Since there have been 146 Kentucky Derbies, its running and the attendant excitement have been a fixture all of my life. All things Derby are the order of the season—well at least the week leading up to the first Saturday in May. Due to the Covid pandemic, the last two runnings have been a bit understated: last year almost invisible, but this year it bounced back a bit. AND, since there is a shut-down of many athletic events, this year television showed much more than in some years. There were hours of the pre-Derby races, extra interviews of “experts,” and commentary on the attendant hoopla: hats and drinks and the beauty of the grounds of Churchill Downs. To mix animal descriptives, it was hog heaven.

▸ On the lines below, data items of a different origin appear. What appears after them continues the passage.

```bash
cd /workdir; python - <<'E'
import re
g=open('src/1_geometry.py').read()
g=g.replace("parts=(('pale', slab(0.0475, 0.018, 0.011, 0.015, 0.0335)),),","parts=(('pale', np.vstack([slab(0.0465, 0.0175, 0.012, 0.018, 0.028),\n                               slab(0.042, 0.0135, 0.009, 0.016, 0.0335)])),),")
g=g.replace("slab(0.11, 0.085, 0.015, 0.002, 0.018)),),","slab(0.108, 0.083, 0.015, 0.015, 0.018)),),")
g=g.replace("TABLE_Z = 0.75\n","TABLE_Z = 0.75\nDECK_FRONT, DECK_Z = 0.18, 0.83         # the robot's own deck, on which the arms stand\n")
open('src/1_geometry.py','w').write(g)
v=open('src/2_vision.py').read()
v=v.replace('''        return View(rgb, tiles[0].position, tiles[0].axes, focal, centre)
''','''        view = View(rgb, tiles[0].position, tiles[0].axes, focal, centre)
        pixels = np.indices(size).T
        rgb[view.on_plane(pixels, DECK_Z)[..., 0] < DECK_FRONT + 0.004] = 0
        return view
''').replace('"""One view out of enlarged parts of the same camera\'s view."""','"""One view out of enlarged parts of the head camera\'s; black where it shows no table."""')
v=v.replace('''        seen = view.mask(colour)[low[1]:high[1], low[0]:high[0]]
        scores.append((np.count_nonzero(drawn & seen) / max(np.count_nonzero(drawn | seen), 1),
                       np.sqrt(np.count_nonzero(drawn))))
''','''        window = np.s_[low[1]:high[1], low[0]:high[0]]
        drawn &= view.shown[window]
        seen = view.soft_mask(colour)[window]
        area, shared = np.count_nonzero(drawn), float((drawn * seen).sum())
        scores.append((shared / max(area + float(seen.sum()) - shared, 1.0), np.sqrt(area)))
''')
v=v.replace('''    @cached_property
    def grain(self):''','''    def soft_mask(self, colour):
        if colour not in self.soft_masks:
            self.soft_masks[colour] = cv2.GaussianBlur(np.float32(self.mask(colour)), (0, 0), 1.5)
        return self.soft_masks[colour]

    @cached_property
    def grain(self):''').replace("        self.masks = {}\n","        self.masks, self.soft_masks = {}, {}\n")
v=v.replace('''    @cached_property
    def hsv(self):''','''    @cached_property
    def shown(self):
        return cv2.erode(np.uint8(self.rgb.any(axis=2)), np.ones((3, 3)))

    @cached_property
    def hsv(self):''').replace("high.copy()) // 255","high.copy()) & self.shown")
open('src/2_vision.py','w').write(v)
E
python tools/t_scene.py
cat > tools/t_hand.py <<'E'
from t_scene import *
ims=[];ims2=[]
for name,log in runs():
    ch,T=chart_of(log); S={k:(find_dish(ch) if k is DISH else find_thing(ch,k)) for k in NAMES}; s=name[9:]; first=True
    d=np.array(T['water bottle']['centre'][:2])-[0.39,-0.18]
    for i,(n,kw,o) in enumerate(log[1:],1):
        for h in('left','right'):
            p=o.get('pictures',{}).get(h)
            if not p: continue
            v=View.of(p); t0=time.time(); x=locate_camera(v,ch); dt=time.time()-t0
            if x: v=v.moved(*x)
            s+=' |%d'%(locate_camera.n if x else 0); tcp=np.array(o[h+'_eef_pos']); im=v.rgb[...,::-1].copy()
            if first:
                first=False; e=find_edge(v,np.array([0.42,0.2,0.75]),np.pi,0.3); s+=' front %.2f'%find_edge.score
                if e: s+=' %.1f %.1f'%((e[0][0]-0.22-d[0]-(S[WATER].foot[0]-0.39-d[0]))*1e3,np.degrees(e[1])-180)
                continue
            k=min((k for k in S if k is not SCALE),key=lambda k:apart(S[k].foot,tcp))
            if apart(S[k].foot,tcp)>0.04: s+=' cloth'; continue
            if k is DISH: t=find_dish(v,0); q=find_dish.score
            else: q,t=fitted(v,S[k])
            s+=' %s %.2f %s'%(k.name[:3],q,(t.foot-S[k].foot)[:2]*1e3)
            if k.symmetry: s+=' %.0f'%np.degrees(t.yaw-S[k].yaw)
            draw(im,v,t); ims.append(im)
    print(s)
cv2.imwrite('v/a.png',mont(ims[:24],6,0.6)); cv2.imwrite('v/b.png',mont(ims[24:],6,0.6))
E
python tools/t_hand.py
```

In addition to the spectacle of the day in Louisville, there is the at-home-here-in-Indiana ritual of the watch-party with mint juleps, fresh strawberries and asparagus, country ham and biscuits, and Derby pie. Some things just are tradition no matter where one is. It’s important to be primed for the post parade as you watch those magnificent animals and their owners and trainers with the jockeys in their colorful and meaningful silks walk to the gate during the playing of My Old Kentucky Home by the University of Louisville marching band. Always brings a tear to my eye. For a between-Derby fix, I recommend looking at and listening to the internet video of Dan Fogelberg’s Run for the Roses: great lyrics and photos. Today though, at the end of this Chronicle, you’re going to hear a rendition of My Old Kentucky Home by a legendary old Kentucky boy, John Prine.  

Although a city girl and more conversant with riding buses than horses, many who I know and love have far more knowledge of the animals than I. I just love the pageantry and festivity, but not so friends and family. My maternal grandfather, in addition to being a farmer, was a horse-trader. Not of the disreputable sort, but of the genuine animal husbandry sort. Consequently, those of us in the family believe that, growing up, my mother and her siblings saw and absorbed a lot—consciously or not. We think this because Mother, and her youngest sister, Susan, would sometimes go to the track together, each chip in one dollar of a two-dollar bet and come away winners every time. Clearly, they knew what to look for in a winner.

In a combination of young-man’s-fancy and horse-related modes, my friend Patsy’s husband, Alvin, proposed to her on horseback. He mounted a white quarter horse, trotted up to her on her horse, and asked for her hand. Her horse, reputed to be the smartest horse at that barn, nodded in affirmation when he asked. Talk about horse-sense!

In the take-the-girl-out-of-Kentucky mode, when Patsy and I were in Boise, Idaho, we amused ourselves one evening by going to the track there. Not quite the stuff of our mothers, we weren’t winners at the betting window, but we did fulfill the fantasy, a’ la The Thin Man Movies, of getting to do a stint as railbirds. A different ambiance from Derby Day, but great fun too.

In spring-fancy boots, this is Jeanette Saddler Taylor for Michiana Chronicles.

"My Old Kentucky Home" by John Prine

 

Jeanette Saddler Taylor lives and writes in South Bend where she is retired, but is active in several community organizations.